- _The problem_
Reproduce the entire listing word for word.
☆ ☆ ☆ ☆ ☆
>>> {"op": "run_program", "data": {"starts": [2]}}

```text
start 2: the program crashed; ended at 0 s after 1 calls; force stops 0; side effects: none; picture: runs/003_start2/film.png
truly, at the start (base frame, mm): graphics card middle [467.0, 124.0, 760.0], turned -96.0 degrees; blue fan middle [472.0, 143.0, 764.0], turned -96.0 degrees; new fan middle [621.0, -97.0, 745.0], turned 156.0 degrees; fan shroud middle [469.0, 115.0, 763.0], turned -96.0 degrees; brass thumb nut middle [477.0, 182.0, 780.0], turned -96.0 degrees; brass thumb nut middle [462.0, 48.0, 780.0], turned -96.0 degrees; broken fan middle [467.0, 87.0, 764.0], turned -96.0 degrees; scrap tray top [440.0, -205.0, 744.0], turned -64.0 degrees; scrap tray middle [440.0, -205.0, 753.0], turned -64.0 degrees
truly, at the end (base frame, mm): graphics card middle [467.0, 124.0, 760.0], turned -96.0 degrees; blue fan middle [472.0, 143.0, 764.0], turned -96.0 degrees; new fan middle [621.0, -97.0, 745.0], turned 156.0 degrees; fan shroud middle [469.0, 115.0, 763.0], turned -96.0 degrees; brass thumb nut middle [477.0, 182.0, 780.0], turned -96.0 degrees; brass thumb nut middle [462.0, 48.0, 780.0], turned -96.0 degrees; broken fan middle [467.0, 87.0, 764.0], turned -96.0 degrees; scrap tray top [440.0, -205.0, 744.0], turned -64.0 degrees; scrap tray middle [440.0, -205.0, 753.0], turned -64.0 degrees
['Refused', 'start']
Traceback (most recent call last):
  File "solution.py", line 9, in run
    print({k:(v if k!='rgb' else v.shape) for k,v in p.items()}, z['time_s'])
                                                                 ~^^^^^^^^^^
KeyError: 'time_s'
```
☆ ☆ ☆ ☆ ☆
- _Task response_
>>> {"op": "run_program", "data": {"starts": [2]}}

```text
start 2: the program crashed; ended at 0 s after 1 calls; force stops 0; side effects: none; picture: runs/003_start2/film.png
truly, at the start (base frame, mm): graphics card middle [467.0, 124.0, 760.0], turned -96.0 degrees; blue fan middle [472.0, 143.0, 764.0], turned -96.0 degrees; new fan middle [621.0, -97.0, 745.0], turned 156.0 degrees; fan shroud middle [469.0, 115.0, 763.0], turned -96.0 degrees; brass thumb nut middle [477.0, 182.0, 780.0], turned -96.0 degrees; brass thumb nut middle [462.0, 48.0, 780.0], turned -96.0 degrees; broken fan middle [467.0, 87.0, 764.0], turned -96.0 degrees; scrap tray top [440.0, -205.0, 744.0], turned -64.0 degrees; scrap tray middle [440.0, -205.0, 753.0], turned -64.0 degrees
truly, at the end (base frame, mm): graphics card middle [467.0, 124.0, 760.0], turned -96.0 degrees; blue fan middle [472.0, 143.0, 764.0], turned -96.0 degrees; new fan middle [621.0, -97.0, 745.0], turned 156.0 degrees; fan shroud middle [469.0, 115.0, 763.0], turned -96.0 degrees; brass thumb nut middle [477.0, 182.0, 780.0], turned -96.0 degrees; brass thumb nut middle [462.0, 48.0, 780.0], turned -96.0 degrees; broken fan middle [467.0, 87.0, 764.0], turned -96.0 degrees; scrap tray top [440.0, -205.0, 744.0], turned -64.0 degrees; scrap tray middle [440.0, -205.0, 753.0], turned -64.0 degrees
['Refused', 'start']
Traceback (most recent call last):
  File "solution.py", line 9, in run
    print({k:(v if k!='rgb' else v.shape) for k,v in p.items()}, z['time_s'])
                                                                 ~^^^^^^^^^^
KeyError: 'time_s'
```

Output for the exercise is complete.